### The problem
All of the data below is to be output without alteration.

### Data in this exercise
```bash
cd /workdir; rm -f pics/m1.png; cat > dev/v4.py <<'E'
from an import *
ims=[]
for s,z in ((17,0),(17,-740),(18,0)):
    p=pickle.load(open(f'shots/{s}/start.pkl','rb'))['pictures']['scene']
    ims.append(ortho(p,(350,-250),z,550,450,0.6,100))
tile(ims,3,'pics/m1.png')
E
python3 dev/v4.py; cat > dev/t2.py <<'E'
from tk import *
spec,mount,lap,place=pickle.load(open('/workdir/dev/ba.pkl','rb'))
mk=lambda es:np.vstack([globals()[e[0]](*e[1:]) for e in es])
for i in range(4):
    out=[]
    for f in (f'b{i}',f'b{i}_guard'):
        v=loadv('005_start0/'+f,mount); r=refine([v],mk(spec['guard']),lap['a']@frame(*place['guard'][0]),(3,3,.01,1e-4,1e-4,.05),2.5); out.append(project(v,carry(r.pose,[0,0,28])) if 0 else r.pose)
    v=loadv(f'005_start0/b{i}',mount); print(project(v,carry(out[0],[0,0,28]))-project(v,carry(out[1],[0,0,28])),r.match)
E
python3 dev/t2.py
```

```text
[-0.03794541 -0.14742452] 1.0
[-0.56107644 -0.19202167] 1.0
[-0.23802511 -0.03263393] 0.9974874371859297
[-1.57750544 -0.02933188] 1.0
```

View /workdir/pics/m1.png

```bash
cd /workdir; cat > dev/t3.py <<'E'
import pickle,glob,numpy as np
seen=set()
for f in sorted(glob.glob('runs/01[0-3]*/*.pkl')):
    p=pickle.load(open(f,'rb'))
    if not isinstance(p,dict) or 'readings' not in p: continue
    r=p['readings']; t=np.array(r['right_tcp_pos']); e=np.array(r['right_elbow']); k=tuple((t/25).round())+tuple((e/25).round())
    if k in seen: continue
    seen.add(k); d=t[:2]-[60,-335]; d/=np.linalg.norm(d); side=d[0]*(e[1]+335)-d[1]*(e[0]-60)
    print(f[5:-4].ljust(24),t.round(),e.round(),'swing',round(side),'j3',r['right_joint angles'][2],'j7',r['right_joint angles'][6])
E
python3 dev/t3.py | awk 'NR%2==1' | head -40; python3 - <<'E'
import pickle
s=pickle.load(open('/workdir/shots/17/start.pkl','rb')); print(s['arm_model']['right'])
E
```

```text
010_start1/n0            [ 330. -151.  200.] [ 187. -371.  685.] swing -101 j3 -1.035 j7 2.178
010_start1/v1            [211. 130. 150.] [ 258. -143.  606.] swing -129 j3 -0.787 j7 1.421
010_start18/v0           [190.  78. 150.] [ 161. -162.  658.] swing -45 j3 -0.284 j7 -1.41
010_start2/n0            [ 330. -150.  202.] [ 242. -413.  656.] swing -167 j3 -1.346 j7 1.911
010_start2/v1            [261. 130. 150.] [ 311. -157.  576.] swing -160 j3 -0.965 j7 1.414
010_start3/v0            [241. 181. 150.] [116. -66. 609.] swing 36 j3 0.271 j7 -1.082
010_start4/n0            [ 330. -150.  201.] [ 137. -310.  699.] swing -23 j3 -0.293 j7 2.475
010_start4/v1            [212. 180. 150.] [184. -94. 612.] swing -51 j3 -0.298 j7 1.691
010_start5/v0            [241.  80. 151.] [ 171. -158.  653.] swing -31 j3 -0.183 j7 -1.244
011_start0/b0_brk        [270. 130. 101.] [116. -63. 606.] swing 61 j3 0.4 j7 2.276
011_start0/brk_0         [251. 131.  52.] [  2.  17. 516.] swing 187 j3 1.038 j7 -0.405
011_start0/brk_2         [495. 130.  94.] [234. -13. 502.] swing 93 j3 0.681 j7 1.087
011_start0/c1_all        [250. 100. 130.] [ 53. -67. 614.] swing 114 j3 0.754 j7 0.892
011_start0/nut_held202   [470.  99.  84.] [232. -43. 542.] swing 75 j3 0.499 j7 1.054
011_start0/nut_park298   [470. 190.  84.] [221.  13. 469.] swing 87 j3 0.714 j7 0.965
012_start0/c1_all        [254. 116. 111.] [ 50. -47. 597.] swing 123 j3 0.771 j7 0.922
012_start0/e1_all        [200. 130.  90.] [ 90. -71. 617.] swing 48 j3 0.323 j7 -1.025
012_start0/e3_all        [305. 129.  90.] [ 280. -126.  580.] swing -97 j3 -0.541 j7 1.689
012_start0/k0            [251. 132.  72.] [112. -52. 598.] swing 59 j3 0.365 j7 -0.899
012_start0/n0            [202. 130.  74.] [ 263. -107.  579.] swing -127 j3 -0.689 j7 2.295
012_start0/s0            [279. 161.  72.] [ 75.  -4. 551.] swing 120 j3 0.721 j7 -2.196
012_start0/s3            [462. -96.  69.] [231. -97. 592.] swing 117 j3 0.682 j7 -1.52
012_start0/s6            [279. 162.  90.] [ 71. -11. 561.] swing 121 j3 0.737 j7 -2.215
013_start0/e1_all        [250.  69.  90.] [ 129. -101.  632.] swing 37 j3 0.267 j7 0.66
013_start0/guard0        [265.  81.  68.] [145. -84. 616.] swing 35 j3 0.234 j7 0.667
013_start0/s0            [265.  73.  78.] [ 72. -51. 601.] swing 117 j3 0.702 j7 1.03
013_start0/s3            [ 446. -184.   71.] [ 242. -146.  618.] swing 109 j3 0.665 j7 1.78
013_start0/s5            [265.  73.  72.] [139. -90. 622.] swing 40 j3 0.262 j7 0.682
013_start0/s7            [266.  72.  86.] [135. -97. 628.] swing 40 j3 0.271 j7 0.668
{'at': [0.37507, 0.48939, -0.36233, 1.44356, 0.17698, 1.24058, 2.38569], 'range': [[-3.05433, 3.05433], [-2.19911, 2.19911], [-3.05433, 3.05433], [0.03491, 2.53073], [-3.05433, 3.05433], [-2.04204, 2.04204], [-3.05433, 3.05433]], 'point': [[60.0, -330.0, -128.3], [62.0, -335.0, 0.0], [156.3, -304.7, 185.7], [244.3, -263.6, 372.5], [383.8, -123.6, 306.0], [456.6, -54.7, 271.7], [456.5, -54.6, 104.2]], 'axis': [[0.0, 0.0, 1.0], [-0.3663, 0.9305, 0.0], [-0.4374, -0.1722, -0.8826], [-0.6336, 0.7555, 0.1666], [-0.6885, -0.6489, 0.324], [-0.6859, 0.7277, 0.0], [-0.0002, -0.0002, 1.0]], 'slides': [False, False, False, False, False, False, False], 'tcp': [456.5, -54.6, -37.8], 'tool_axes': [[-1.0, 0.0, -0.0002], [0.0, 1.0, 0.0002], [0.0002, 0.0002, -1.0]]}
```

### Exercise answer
```bash
cd /workdir; rm -f pics/m1.png; cat > dev/v4.py <<'E'
from an import *
ims=[]
for s,z in ((17,0),(17,-740),(18,0)):
    p=pickle.load(open(f'shots/{s}/start.pkl','rb'))['pictures']['scene']
    ims.append(ortho(p,(350,-250),z,550,450,0.6,100))
tile(ims,3,'pics/m1.png')
E
python3 dev/v4.py; cat > dev/t2.py <<'E'
from tk import *
spec,mount,lap,place=pickle.load(open('/workdir/dev/ba.pkl','rb'))
mk=lambda es:np.vstack([globals()[e[0]](*e[1:]) for e in es])
for i in range(4):
    out=[]
    for f in (f'b{i}',f'b{i}_guard'):
        v=loadv('005_start0/'+f,mount); r=refine([v],mk(spec['guard']),lap['a']@frame(*place['guard'][0]),(3,3,.01,1e-4,1e-4,.05),2.5); out.append(project(v,carry(r.pose,[0,0,28])) if 0 else r.pose)
    v=loadv(f'005_start0/b{i}',mount); print(project(v,carry(out[0],[0,0,28]))-project(v,carry(out[1],[0,0,28])),r.match)
E
python3 dev/t2.py
```

```text
[-0.03794541 -0.14742452] 1.0
[-0.56107644 -0.19202167] 1.0
[-0.23802511 -0.03263393] 0.9974874371859297
[-1.57750544 -0.02933188] 1.0
```

View /workdir/pics/m1.png

```bash
cd /workdir; cat > dev/t3.py <<'E'
import pickle,glob,numpy as np
seen=set()
for f in sorted(glob.glob('runs/01[0-3]*/*.pkl')):
    p=pickle.load(open(f,'rb'))
    if not isinstance(p,dict) or 'readings' not in p: continue
    r=p['readings']; t=np.array(r['right_tcp_pos']); e=np.array(r['right_elbow']); k=tuple((t/25).round())+tuple((e/25).round())
    if k in seen: continue
    seen.add(k); d=t[:2]-[60,-335]; d/=np.linalg.norm(d); side=d[0]*(e[1]+335)-d[1]*(e[0]-60)
    print(f[5:-4].ljust(24),t.round(),e.round(),'swing',round(side),'j3',r['right_joint angles'][2],'j7',r['right_joint angles'][6])
E
python3 dev/t3.py | awk 'NR%2==1' | head -40; python3 - <<'E'
import pickle
s=pickle.load(open('/workdir/shots/17/start.pkl','rb')); print(s['arm_model']['right'])
E
```

```text
010_start1/n0            [ 330. -151.  200.] [ 187. -371.  685.] swing -101 j3 -1.035 j7 2.178
010_start1/v1            [211. 130. 150.] [ 258. -143.  606.] swing -129 j3 -0.787 j7 1.421
010_start18/v0           [190.  78. 150.] [ 161. -162.  658.] swing -45 j3 -0.284 j7 -1.41
010_start2/n0            [ 330. -150.  202.] [ 242. -413.  656.] swing -167 j3 -1.346 j7 1.911
010_start2/v1            [261. 130. 150.] [ 311. -157.  576.] swing -160 j3 -0.965 j7 1.414
010_start3/v0            [241. 181. 150.] [116. -66. 609.] swing 36 j3 0.271 j7 -1.082
010_start4/n0            [ 330. -150.  201.] [ 137. -310.  699.] swing -23 j3 -0.293 j7 2.475
010_start4/v1            [212. 180. 150.] [184. -94. 612.] swing -51 j3 -0.298 j7 1.691
010_start5/v0            [241.  80. 151.] [ 171. -158.  653.] swing -31 j3 -0.183 j7 -1.244
011_start0/b0_brk        [270. 130. 101.] [116. -63. 606.] swing 61 j3 0.4 j7 2.276
011_start0/brk_0         [251. 131.  52.] [  2.  17. 516.] swing 187 j3 1.038 j7 -0.405
011_start0/brk_2         [495. 130.  94.] [234. -13. 502.] swing 93 j3 0.681 j7 1.087
011_start0/c1_all        [250. 100. 130.] [ 53. -67. 614.] swing 114 j3 0.754 j7 0.892
011_start0/nut_held202   [470.  99.  84.] [232. -43. 542.] swing 75 j3 0.499 j7 1.054
011_start0/nut_park298   [470. 190.  84.] [221.  13. 469.] swing 87 j3 0.714 j7 0.965
012_start0/c1_all        [254. 116. 111.] [ 50. -47. 597.] swing 123 j3 0.771 j7 0.922
012_start0/e1_all        [200. 130.  90.] [ 90. -71. 617.] swing 48 j3 0.323 j7 -1.025
012_start0/e3_all        [305. 129.  90.] [ 280. -126.  580.] swing -97 j3 -0.541 j7 1.689
012_start0/k0            [251. 132.  72.] [112. -52. 598.] swing 59 j3 0.365 j7 -0.899
012_start0/n0            [202. 130.  74.] [ 263. -107.  579.] swing -127 j3 -0.689 j7 2.295
012_start0/s0            [279. 161.  72.] [ 75.  -4. 551.] swing 120 j3 0.721 j7 -2.196
012_start0/s3            [462. -96.  69.] [231. -97. 592.] swing 117 j3 0.682 j7 -1.52
012_start0/s6            [279. 162.  90.] [ 71. -11. 561.] swing 121 j3 0.737 j7 -2.215
013_start0/e1_all        [250.  69.  90.] [ 129. -101.  632.] swing 37 j3 0.267 j7 0.66
013_start0/guard0        [265.  81.  68.] [145. -84. 616.] swing 35 j3 0.234 j7 0.667
013_start0/s0            [265.  73.  78.] [ 72. -51. 601.] swing 117 j3 0.702 j7 1.03
013_start0/s3            [ 446. -184.   71.] [ 242. -146.  618.] swing 109 j3 0.665 j7 1.78
013_start0/s5            [265.  73.  72.] [139. -90. 622.] swing 40 j3 0.262 j7 0.682
013_start0/s7            [266.  72.  86.] [135. -97. 628.] swing 40 j3 0.271 j7 0.668
{'at': [0.37507, 0.48939, -0.36233, 1.44356, 0.17698, 1.24058, 2.38569], 'range': [[-3.05433, 3.05433], [-2.19911, 2.19911], [-3.05433, 3.05433], [0.03491, 2.53073], [-3.05433, 3.05433], [-2.04204, 2.04204], [-3.05433, 3.05433]], 'point': [[60.0, -330.0, -128.3], [62.0, -335.0, 0.0], [156.3, -304.7, 185.7], [244.3, -263.6, 372.5], [383.8, -123.6, 306.0], [456.6, -54.7, 271.7], [456.5, -54.6, 104.2]], 'axis': [[0.0, 0.0, 1.0], [-0.3663, 0.9305, 0.0], [-0.4374, -0.1722, -0.8826], [-0.6336, 0.7555, 0.1666], [-0.6885, -0.6489, 0.324], [-0.6859, 0.7277, 0.0], [-0.0002, -0.0002, 1.0]], 'slides': [False, False, False, False, False, False, False], 'tcp': [456.5, -54.6, -37.8], 'tool_axes': [[-1.0, 0.0, -0.0002], [0.0, 1.0, 0.0002], [0.0002, 0.0002, -1.0]]}
```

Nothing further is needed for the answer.